By Daniel Greenwood
In the midst of a heatwave, it’s easy to forget the deluges that characterised June 2016. A month that is intended to be sunny and warm instead was a time of unsettling damp for our wildlife. On the night of the 22nd June, 40mm of rain fell. A month’s worth of precipitation in one hour. The next morning Sydenham Hill Wood was flooded like no other summer month that I can recall. Our base around the Crescent Wood tunnel could only be waded through at ankle-height. Still, our volunteers arrived to repair the damaged paths, barrowing gravel up and down the steps to seal up holes and cavities wrought by the rain. ‘This is more like winter work,’ we all said, and it was. The mud that usually disappears in summer was back, and it stayed for weeks.
Before the rains of June, London Wildlife Trust worked in partnership with the Dulwich Festival and the Dulwich Outdoor Gallery to hold a wildlife painting event led by outdoor artist Louis Masai. The Crescent Wood Tunnel has endured a chequered history of late. In 2014 we suffered mindless arson attacks on our timber stores and subsequent silver sheeting installed by Southwark Council has been daubed in graffiti. Thanks to the Dulwich Festival with vital support from Dulwich Going Greener, Louis Masai has painted a wonderful image of two brown long-eared bats flying between decaying silver birch trees in reference to Adam Paynacker’s Landscape with sportsmen and game (1665). The painting is in the Dulwich Picture Gallery and Louis Masai’s bats are the latest addition to the burgeoning Dulwich Outdoor Gallery. It is to our sheer delight that children and adults alike can arrive at the tunnel and instead find an illustration of the amazing creatures that live in secrecy in the woods.

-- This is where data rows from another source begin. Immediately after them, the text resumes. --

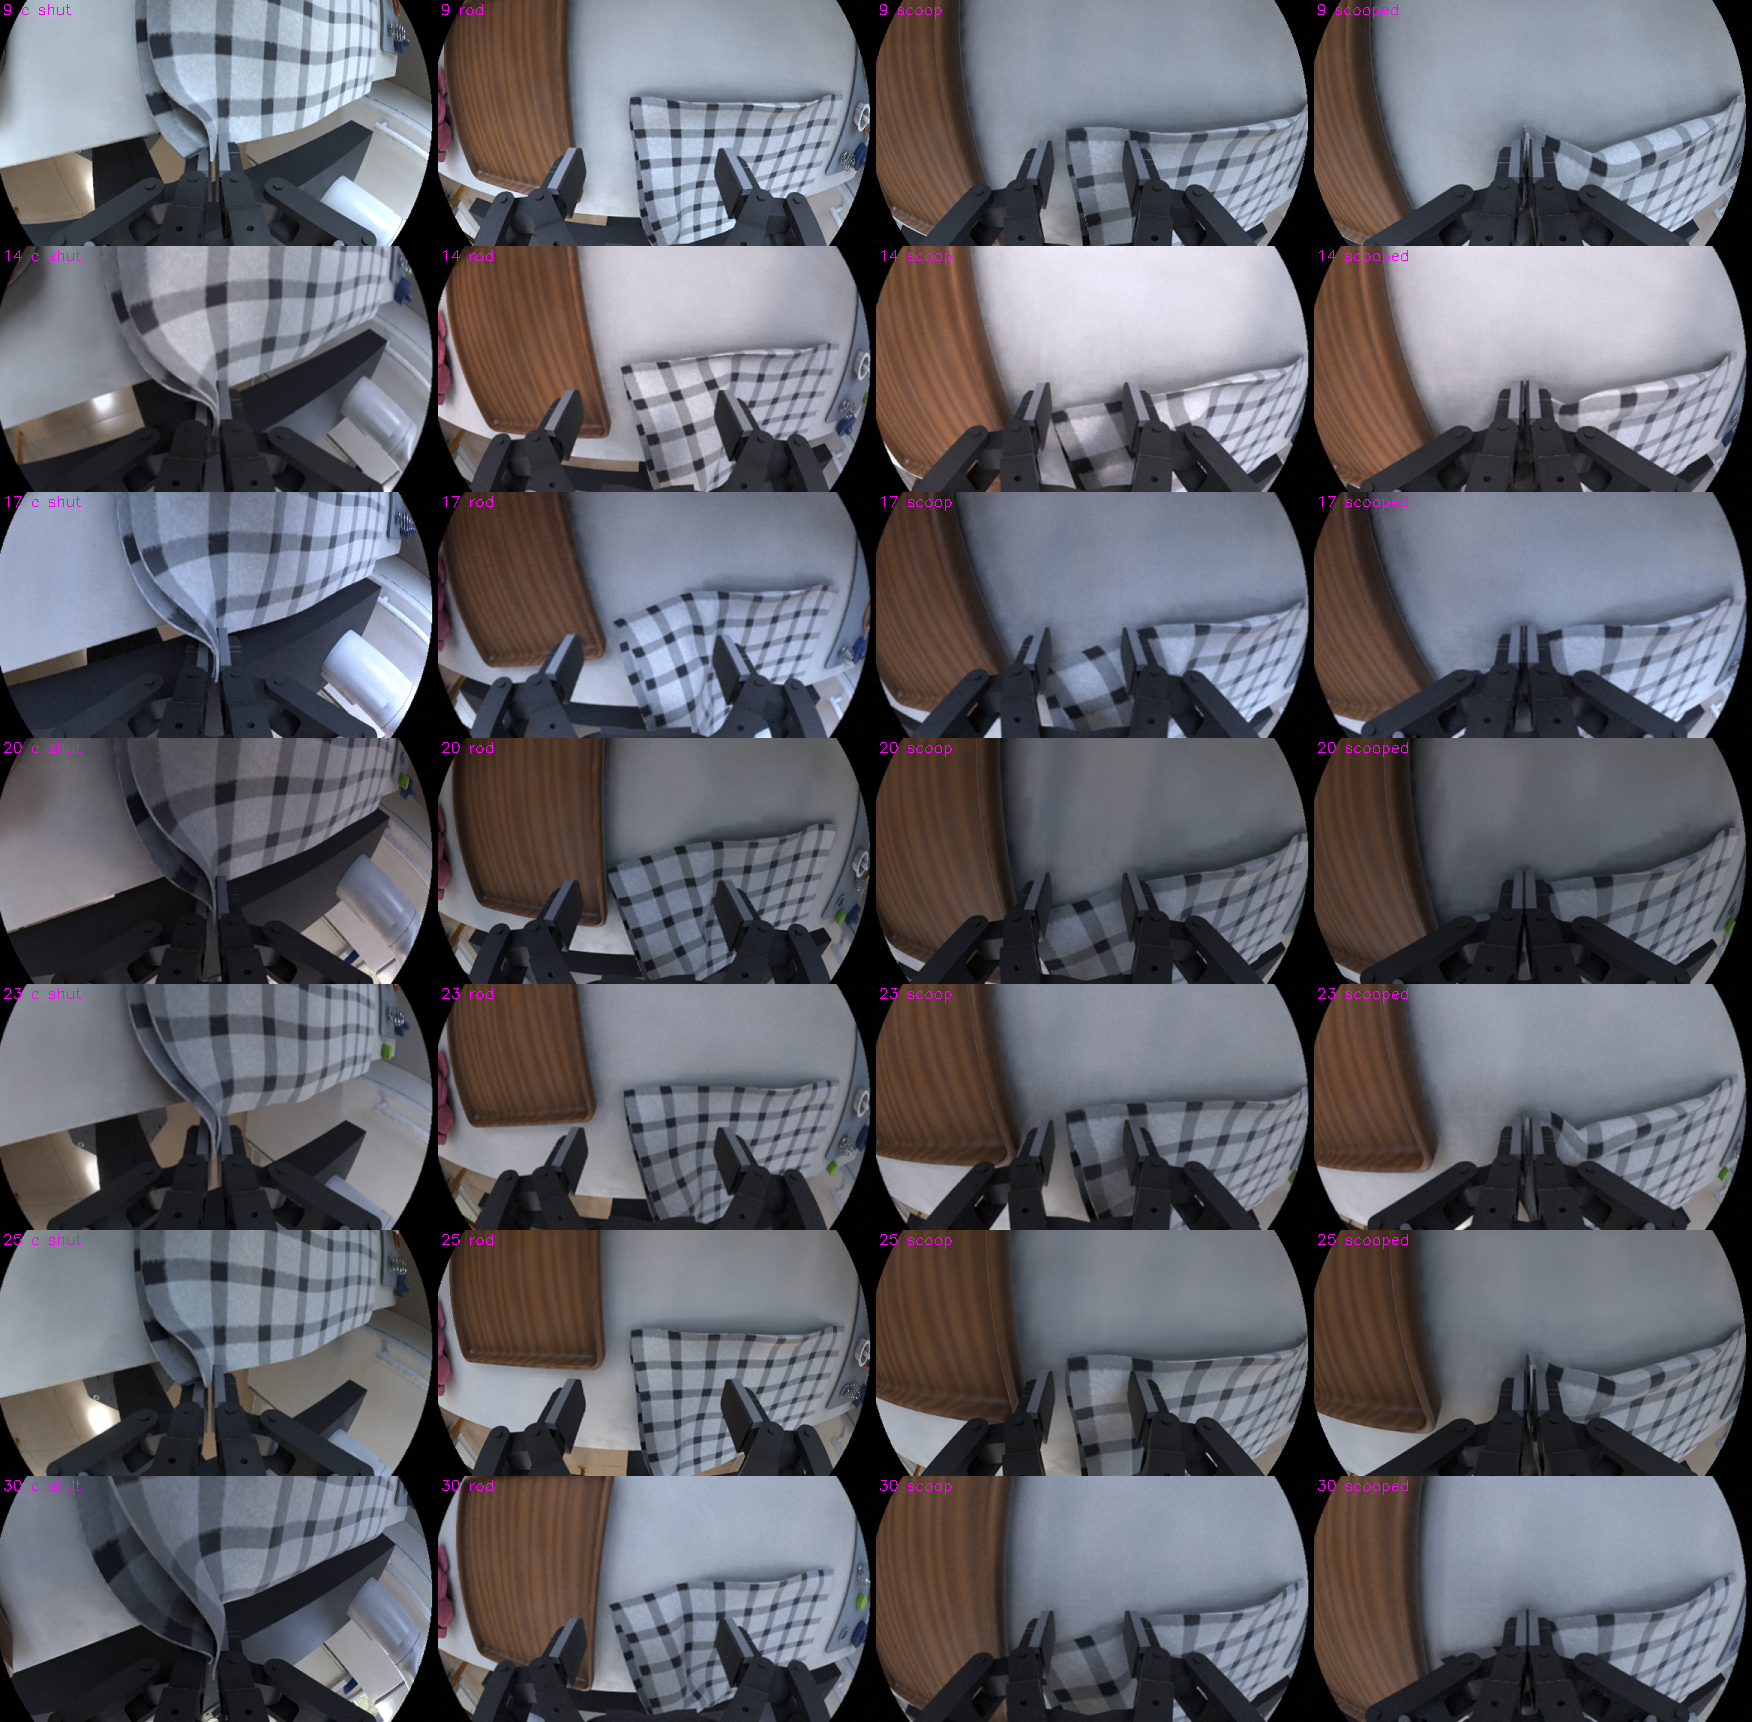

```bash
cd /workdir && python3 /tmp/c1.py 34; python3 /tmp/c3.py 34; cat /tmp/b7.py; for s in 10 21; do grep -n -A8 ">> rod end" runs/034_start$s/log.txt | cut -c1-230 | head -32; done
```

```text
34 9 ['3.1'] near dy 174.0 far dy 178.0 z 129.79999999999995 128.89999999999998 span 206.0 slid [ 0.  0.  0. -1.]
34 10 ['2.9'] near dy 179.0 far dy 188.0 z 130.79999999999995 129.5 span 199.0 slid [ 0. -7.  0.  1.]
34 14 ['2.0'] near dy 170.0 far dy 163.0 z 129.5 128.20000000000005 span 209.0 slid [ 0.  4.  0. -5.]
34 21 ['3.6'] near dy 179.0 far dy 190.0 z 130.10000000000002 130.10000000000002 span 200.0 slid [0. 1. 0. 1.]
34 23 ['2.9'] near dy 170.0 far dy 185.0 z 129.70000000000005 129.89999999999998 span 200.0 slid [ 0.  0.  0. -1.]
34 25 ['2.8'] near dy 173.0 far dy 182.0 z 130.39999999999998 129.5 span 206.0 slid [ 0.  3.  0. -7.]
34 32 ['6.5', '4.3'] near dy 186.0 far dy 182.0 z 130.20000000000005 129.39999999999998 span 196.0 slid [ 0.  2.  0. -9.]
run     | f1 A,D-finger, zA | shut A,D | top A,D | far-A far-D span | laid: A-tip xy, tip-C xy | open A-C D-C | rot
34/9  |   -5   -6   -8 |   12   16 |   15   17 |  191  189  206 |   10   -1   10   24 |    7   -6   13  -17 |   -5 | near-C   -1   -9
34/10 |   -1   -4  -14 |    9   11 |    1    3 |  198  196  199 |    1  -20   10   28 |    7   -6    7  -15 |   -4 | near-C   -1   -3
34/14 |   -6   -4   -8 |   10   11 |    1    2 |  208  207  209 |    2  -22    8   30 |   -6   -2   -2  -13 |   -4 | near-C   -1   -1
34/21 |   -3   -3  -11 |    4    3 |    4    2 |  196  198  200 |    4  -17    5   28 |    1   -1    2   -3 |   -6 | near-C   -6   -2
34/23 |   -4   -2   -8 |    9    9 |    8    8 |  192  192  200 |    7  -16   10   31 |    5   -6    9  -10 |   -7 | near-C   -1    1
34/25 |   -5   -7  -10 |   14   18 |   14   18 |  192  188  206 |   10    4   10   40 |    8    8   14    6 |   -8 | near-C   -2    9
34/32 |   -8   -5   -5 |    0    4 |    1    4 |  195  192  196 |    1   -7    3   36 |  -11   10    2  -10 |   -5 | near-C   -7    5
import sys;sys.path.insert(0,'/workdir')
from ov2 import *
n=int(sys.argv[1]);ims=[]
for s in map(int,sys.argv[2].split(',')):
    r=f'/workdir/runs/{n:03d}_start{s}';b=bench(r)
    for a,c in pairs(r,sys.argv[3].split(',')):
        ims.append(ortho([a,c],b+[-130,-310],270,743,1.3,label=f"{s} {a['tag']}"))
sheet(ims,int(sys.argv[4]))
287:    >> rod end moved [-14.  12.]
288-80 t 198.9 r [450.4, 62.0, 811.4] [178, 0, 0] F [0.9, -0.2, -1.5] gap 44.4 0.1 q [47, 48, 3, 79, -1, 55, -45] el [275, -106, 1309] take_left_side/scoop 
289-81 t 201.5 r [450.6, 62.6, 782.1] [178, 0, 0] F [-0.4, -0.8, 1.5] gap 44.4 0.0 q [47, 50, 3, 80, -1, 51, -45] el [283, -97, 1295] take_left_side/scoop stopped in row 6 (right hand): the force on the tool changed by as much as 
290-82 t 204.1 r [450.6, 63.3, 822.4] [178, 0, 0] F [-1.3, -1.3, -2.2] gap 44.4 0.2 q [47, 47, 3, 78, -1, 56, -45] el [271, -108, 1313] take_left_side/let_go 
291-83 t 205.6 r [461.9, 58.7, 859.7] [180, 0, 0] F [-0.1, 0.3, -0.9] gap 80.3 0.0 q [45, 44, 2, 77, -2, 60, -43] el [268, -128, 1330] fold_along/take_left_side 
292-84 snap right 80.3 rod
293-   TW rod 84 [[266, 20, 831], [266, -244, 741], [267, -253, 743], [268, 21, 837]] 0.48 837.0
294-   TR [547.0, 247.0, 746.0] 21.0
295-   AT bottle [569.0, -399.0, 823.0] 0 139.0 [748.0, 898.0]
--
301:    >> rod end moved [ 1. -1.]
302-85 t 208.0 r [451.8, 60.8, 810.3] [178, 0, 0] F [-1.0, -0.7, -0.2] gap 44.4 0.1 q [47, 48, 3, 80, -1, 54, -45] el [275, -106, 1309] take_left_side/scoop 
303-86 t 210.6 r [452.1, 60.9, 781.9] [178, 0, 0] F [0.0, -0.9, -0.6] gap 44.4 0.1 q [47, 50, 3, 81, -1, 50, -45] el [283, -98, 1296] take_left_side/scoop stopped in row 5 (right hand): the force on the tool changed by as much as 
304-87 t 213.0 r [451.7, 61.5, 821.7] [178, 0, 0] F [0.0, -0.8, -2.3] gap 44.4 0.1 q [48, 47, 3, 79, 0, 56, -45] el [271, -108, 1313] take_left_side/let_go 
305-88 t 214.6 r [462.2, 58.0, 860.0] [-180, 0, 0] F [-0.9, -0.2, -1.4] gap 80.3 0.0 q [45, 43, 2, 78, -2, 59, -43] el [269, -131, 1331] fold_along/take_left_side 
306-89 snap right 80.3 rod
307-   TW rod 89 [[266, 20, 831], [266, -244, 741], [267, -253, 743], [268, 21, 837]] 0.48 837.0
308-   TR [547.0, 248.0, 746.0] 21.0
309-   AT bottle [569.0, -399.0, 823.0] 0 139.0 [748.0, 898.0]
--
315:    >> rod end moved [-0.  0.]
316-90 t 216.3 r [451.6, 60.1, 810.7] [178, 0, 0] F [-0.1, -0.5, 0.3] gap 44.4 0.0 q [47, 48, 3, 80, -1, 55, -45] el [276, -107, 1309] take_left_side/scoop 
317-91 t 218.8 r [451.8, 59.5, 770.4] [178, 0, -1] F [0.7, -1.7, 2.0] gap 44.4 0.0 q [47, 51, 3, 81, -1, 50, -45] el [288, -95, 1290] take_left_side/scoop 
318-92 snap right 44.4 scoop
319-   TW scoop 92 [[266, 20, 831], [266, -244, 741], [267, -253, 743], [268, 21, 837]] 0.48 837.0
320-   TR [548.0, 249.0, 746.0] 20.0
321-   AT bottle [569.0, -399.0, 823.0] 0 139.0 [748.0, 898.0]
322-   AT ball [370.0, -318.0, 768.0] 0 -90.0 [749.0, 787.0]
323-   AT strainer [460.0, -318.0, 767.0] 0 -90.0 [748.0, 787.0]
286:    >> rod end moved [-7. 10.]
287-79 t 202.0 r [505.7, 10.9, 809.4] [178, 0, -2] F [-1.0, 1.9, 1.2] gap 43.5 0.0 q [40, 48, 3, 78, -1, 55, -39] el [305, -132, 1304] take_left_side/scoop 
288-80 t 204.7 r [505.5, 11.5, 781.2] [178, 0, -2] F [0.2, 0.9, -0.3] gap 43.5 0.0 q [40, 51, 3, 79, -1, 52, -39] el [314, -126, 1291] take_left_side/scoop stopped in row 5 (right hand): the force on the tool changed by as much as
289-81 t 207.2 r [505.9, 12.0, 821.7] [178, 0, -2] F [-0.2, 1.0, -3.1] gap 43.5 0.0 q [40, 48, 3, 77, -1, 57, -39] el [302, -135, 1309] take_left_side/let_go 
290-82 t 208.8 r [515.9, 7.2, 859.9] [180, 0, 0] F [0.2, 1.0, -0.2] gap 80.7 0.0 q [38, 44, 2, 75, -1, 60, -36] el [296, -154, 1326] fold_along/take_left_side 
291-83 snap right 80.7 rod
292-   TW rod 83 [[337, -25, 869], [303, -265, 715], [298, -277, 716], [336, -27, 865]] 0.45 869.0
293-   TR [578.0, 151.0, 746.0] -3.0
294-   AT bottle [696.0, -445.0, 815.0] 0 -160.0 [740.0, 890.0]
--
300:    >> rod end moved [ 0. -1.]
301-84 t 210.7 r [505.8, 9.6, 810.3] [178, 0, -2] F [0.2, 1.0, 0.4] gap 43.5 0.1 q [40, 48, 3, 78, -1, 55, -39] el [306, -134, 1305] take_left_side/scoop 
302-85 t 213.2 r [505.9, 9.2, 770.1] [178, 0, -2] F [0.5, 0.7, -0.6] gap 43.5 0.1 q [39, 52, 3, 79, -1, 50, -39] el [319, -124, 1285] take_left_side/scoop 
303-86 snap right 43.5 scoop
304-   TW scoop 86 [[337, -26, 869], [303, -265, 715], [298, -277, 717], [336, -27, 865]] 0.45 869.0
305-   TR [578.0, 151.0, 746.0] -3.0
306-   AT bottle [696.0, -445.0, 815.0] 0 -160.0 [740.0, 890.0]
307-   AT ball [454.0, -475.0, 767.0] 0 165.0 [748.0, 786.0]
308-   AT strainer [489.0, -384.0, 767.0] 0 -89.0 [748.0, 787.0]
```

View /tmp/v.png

The impact of the rain hardly registered on many of our lives but for our wildlife it has hit some species hard. Whereas brambles drank in the rainwater and raced across the footpaths, only halted by the blades of our volunteers’ loppers, butterflies were uncommon. Early suggestions from Butterfly Conservation are that 2016 could be the worst year on record for butterflies. For those of us who have undertaken weekly surveys in the past 5 years, 2012 stands out as a nadir for British butterflies. In 2013, however, they bounced back. Nature’s ability to respond is great and we should not let inclement weather dampen our spirits for too long. Late July has shown a surprising boost, with a new record for Sydenham Hill Wood in the form of a marbled white. This butterfly is common on our chalk grassland reserves in Croydon and Bromley, but to find it in the Dulwich Woods is unusual. It has locally been seen at Devonshire Road Nature Reserve and 52 were counted at Brockley and Ladywell Cemetery on 9th July. Further to this, our butterfly walk on Sunday 24th July resulted in another unusual record, a brown argus in the main glade. This relative of the holly blue is rarely seen in Dulwich.